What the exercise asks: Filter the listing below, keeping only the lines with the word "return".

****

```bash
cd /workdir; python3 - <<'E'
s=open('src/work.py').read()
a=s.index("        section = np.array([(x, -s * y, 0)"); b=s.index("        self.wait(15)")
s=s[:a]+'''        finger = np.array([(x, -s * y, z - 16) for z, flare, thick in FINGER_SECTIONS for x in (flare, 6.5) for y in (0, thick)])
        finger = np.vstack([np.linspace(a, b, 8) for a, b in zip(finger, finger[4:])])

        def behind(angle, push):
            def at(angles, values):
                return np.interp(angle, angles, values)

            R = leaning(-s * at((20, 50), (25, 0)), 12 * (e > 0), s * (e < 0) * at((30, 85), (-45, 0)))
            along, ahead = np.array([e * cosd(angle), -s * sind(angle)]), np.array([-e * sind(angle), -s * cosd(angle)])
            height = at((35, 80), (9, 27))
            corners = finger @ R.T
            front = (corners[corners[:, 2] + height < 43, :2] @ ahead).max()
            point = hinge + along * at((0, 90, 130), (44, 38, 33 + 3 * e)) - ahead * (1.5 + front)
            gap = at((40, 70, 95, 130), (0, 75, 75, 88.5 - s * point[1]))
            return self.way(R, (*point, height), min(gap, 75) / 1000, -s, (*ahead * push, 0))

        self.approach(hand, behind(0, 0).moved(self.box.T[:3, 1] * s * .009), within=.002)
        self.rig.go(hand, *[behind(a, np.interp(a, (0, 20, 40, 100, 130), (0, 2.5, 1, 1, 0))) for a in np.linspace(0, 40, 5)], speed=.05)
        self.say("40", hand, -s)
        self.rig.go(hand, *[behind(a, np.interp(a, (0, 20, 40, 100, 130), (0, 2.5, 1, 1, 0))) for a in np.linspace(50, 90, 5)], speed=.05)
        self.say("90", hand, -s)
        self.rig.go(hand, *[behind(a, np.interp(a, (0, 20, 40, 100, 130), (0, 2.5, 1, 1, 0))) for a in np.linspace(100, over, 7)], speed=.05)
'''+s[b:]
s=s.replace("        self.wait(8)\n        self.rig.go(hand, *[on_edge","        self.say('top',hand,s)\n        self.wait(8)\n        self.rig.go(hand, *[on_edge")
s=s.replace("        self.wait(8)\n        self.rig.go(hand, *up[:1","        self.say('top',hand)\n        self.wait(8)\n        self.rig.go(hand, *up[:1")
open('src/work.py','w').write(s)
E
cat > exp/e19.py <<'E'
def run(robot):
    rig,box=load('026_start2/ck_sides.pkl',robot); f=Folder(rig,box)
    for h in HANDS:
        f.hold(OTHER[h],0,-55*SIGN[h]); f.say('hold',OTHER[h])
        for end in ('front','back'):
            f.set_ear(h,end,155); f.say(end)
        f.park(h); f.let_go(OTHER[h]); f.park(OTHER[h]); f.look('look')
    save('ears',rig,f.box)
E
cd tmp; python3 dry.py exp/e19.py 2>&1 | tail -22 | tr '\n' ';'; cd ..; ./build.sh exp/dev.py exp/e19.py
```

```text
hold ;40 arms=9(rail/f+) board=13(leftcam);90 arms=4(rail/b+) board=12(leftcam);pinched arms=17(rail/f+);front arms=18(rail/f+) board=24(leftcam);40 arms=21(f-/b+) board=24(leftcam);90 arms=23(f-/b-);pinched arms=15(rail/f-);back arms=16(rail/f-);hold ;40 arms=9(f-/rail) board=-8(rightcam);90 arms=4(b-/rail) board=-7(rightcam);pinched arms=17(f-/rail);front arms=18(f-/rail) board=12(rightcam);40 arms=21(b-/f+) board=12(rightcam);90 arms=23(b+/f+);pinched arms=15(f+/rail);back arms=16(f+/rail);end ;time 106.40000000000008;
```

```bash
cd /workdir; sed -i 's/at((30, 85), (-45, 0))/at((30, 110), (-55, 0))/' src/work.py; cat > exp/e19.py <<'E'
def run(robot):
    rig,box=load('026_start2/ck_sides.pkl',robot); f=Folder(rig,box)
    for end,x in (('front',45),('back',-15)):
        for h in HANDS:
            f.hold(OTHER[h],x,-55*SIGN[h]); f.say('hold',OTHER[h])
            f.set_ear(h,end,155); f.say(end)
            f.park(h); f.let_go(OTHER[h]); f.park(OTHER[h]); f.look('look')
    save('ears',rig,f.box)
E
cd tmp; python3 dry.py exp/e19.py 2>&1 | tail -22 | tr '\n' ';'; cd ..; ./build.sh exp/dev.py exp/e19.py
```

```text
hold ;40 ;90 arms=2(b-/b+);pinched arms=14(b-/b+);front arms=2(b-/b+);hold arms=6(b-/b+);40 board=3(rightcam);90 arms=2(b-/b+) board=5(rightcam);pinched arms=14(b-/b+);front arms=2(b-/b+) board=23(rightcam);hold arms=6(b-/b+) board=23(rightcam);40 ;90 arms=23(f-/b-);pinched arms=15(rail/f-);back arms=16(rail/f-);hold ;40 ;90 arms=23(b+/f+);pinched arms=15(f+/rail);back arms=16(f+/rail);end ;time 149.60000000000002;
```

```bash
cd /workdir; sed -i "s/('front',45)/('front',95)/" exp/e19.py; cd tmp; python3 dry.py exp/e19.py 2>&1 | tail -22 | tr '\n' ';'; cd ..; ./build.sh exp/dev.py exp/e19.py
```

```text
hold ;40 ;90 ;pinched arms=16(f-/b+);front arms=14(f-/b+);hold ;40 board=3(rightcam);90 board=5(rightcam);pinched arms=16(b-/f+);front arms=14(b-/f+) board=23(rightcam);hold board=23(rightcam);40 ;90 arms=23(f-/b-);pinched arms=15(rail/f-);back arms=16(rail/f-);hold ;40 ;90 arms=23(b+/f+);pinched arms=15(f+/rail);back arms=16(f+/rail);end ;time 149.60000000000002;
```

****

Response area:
                return np.interp(angle, angles, values)
            return self.way(R, (*point, height), min(gap, 75) / 1000, -s, (*ahead * push, 0))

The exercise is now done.